Battery-Electric Powertrain System Design for the HorizonUAM Multirotor Air Taxi Concept

TL;DR

This paper presents a structured design approach for a safe, reliable, all-electric multirotor eVTOL powertrain system, validated through simulations and safety assessments, to meet aviation safety standards.

Contribution

It introduces a novel conceptual propulsion system architecture design method for electric urban air mobility vehicles, emphasizing safety, reliability, and compliance with EASA standards.

Findings

Pure quadcopter design meets EASA reliability standards.

Adding push propellers enhances system reliability.

Simulations confirm the architecture's capability to meet operational requirements.

Abstract

The work presented herein has been conducted within the DLR internal research project HorizonUAM, which encompasses research within numerous areas related to urban air mobility. One of the project goals was to develop a safe and certifiable onboard system concept. This paper aims to present the conceptual propulsion system architecture design for an all-electric battery-powered multirotor electric Vertical Takeoff and Landing (eVTOL) vehicle. Therefore, a conceptual design method was developed that provides a structured approach for designing the safe multirotor propulsion architecture. Based on the concept of operation the powertrain system was initially predefined, iteratively refined based on the safety assessment and validated through component sizing and simulations.

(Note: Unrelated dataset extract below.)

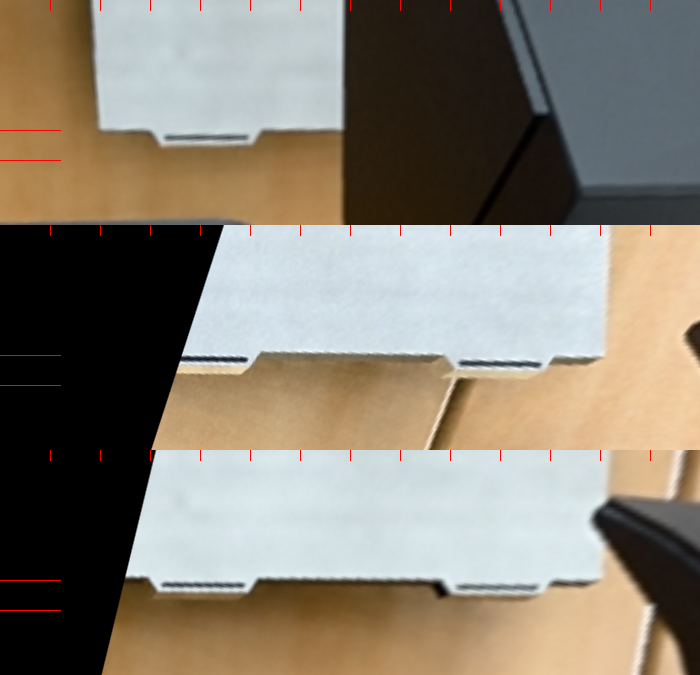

The analysis was conducted within three system groups that were developed in parallel: the drivetrain, the energy supply and the thermal management system. The design process indicated that a pure quadcopter propulsion system can merely be designed reasonably for meeting the European Union Aviation Safety Agency (EASA) reliability specifications. By adding two push propellers and implementing numerous safety as well as passivation measures the reliability specifications defined by EASA could finally be fulfilled. The subsequent system simulations also verified that the system architecture is capable of meeting the requirements of the vehicle concept of operations. However, further work is required to extend the safety analysis to additional system components as the thermal management system or the battery management system and to reduce propulsion system weight.